Quelles conséquences pour la réussite des élèves ?
Il va sans dire que l’implémentation des groupes de niveau à la rentrée prochaine, qui seront pris en grande partie sur la marge de manœuvre des établissements scolaires, va supprimer toutes les approches spécifiques existantes. Pour les élèves, c’est la double peine. Pour les élèves à besoin, c’est la peine du regroupement, stigmatisant, sans possibilité d’activer les leviers de différenciation précédemment mis en place. Pour les autres, c’est la peine du « gonflement » des groupes à 30 élèves. Du côté des enseignants, les groupes de niveau entérinent le déni de leur expertise pour créer, eux-mêmes, les réponses adaptées aux besoins spécifiques de leurs élèves. Cela traduit le mépris total vis-à-vis de ce qui est mis en place, de longue date dans les établissements scolaires. Pour le système éducatif pris dans son ensemble, les groupes de niveau sont la garantie d’une descente, encore plus en profondeur, vers le bas des classements internationaux.

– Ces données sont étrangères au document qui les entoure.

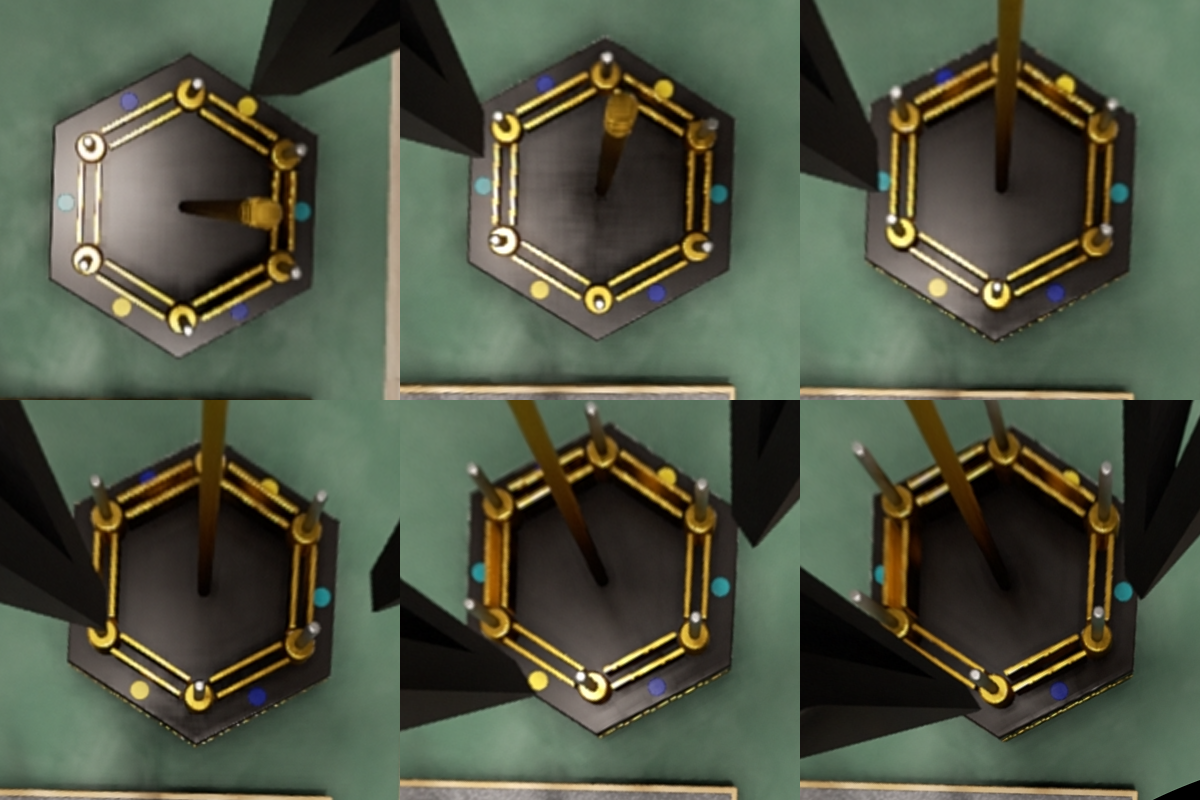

A ce stade, avant toute promulgation des dispositions réglementaires, il convient à chacun, au sein de l’éducation nationale, de remonter une alerte rouge. Les groupes de niveau relèvent d’un dispositif simpliste qui ne permet pas d’apporter de réponse pas à un problème complexe. En balayant toutes les réponses déjà mises en œuvre dans les collèges, ils vont accentuer le caractère déjà inégalitaire de notre système éducatif et renforcer le sentiment de mal-être déjà fort chez les enseignants. Ceux-ci ne sont pas reconnus à la hauteur de leurs compétences et doivent subir des injonctions, toujours plus nombreuses, qui ne font pas sens pour eux. Les groupes de niveau viennent s’ajouter à la longue liste de prescriptions descendantes qui vont à l’encontre des recommandations de bonne gouvernance portées par la recherche universitaire et les organismes internationaux.
Cette alerte rouge est aussi celle des atteintes répétées au service public d’éducation. Celui-ci devrait normalement fonctionner dans le respect des principes républicains qui l’ont fait naître et qui s’accordent mal avec l’actuelle logique électoraliste et populiste des décideurs publics.